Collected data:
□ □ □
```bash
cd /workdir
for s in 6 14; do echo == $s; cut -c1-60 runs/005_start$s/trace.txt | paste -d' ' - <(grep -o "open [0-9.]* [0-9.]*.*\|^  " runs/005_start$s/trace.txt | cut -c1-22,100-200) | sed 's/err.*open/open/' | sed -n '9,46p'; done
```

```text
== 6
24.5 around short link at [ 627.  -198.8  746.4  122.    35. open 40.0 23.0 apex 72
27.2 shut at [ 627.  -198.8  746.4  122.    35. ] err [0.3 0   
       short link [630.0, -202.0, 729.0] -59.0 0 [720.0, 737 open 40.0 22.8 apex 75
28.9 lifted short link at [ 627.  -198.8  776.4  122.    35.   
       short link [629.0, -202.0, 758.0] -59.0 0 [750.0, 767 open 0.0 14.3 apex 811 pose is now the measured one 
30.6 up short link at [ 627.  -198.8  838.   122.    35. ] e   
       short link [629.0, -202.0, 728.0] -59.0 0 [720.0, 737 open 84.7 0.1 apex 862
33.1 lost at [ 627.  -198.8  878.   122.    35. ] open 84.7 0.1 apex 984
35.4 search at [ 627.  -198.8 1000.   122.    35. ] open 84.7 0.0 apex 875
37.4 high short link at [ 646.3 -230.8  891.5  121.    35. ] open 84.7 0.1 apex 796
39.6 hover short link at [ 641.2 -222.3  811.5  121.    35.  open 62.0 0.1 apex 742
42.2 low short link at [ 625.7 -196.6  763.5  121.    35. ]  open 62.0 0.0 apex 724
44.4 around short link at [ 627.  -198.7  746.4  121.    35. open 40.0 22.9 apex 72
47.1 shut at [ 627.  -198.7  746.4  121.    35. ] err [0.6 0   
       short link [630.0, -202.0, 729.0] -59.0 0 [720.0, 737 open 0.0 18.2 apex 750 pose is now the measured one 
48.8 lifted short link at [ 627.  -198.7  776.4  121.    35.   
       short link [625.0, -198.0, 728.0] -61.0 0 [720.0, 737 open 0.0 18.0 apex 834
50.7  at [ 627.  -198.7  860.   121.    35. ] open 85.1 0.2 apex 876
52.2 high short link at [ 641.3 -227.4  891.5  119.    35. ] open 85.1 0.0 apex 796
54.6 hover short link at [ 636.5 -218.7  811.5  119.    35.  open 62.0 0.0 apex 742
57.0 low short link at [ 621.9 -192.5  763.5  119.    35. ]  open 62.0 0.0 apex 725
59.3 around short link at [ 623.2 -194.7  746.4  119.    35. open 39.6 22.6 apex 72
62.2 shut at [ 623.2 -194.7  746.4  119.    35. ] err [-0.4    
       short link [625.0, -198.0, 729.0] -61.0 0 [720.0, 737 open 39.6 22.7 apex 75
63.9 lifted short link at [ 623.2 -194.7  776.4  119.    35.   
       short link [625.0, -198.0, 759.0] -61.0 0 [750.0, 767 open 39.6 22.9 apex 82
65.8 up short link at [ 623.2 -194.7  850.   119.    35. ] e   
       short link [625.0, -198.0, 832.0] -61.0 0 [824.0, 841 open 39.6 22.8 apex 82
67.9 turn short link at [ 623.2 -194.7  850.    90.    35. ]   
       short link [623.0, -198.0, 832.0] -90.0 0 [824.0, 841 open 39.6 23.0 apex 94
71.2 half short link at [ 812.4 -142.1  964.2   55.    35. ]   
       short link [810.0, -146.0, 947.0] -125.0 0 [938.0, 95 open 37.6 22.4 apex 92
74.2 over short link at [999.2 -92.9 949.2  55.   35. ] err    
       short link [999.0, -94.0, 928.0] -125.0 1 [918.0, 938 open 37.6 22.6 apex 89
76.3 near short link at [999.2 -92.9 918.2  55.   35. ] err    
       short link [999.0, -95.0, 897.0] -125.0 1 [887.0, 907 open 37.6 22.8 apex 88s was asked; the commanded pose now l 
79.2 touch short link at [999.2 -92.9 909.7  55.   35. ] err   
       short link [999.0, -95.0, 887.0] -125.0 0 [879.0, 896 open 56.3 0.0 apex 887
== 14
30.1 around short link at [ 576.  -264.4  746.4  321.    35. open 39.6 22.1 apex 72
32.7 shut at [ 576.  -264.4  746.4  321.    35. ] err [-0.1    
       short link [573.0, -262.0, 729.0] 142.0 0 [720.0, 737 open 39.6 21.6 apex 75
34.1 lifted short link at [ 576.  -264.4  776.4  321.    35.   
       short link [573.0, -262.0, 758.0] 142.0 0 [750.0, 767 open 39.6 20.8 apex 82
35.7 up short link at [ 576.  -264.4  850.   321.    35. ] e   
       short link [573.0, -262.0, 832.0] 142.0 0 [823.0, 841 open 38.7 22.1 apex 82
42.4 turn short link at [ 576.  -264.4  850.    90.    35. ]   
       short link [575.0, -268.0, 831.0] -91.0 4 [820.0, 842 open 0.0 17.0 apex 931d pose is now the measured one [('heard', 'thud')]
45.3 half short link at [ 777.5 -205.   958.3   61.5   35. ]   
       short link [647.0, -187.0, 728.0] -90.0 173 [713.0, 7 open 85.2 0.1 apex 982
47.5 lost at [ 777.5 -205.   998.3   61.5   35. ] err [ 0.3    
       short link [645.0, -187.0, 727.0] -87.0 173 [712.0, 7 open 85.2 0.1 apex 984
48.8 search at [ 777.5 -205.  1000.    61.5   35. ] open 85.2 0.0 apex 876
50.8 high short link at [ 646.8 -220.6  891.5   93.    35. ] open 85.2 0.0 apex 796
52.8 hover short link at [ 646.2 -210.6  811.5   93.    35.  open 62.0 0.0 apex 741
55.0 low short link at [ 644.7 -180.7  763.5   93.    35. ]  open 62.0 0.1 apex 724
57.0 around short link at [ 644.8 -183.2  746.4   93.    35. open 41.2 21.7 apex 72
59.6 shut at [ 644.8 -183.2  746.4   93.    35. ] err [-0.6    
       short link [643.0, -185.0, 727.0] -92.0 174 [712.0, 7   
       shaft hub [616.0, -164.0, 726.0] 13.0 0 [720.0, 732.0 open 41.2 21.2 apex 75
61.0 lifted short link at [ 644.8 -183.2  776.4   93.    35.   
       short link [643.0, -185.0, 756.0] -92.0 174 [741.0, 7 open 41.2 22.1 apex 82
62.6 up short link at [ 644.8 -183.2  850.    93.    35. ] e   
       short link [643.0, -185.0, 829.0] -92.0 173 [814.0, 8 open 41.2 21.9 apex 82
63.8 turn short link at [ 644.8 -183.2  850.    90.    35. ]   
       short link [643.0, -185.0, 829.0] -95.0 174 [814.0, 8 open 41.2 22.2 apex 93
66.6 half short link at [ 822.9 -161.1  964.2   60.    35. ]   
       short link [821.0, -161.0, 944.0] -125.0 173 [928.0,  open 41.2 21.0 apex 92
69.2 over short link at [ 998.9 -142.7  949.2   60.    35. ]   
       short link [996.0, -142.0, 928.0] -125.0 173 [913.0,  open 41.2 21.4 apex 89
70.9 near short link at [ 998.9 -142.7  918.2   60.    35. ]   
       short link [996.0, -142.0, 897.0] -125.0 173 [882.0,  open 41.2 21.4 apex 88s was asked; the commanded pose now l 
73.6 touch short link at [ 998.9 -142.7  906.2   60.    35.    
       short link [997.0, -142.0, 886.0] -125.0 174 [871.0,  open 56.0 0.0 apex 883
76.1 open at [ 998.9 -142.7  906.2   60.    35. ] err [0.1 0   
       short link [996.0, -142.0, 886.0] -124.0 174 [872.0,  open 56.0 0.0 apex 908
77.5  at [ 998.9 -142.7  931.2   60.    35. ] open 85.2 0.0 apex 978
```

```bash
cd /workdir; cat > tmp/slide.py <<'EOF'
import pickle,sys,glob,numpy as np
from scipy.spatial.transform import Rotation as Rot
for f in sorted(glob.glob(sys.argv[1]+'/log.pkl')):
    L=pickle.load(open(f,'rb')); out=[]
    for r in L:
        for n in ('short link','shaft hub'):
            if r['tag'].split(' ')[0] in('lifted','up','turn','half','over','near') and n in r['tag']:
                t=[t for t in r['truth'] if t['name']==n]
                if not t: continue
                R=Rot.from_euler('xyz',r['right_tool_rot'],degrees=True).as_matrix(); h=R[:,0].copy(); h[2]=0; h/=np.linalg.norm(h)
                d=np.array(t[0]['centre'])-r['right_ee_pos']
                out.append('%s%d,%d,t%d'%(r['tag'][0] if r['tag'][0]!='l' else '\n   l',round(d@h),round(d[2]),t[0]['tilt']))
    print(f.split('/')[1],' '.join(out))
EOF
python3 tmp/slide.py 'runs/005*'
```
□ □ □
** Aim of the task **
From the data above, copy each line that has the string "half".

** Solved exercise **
71.2 half short link at [ 812.4 -142.1  964.2   55.    35. ]   
45.3 half short link at [ 777.5 -205.   958.3   61.5   35. ]   
66.6 half short link at [ 822.9 -161.1  964.2   60.    35. ]   
            if r['tag'].split(' ')[0] in('lifted','up','turn','half','over','near') and n in r['tag']:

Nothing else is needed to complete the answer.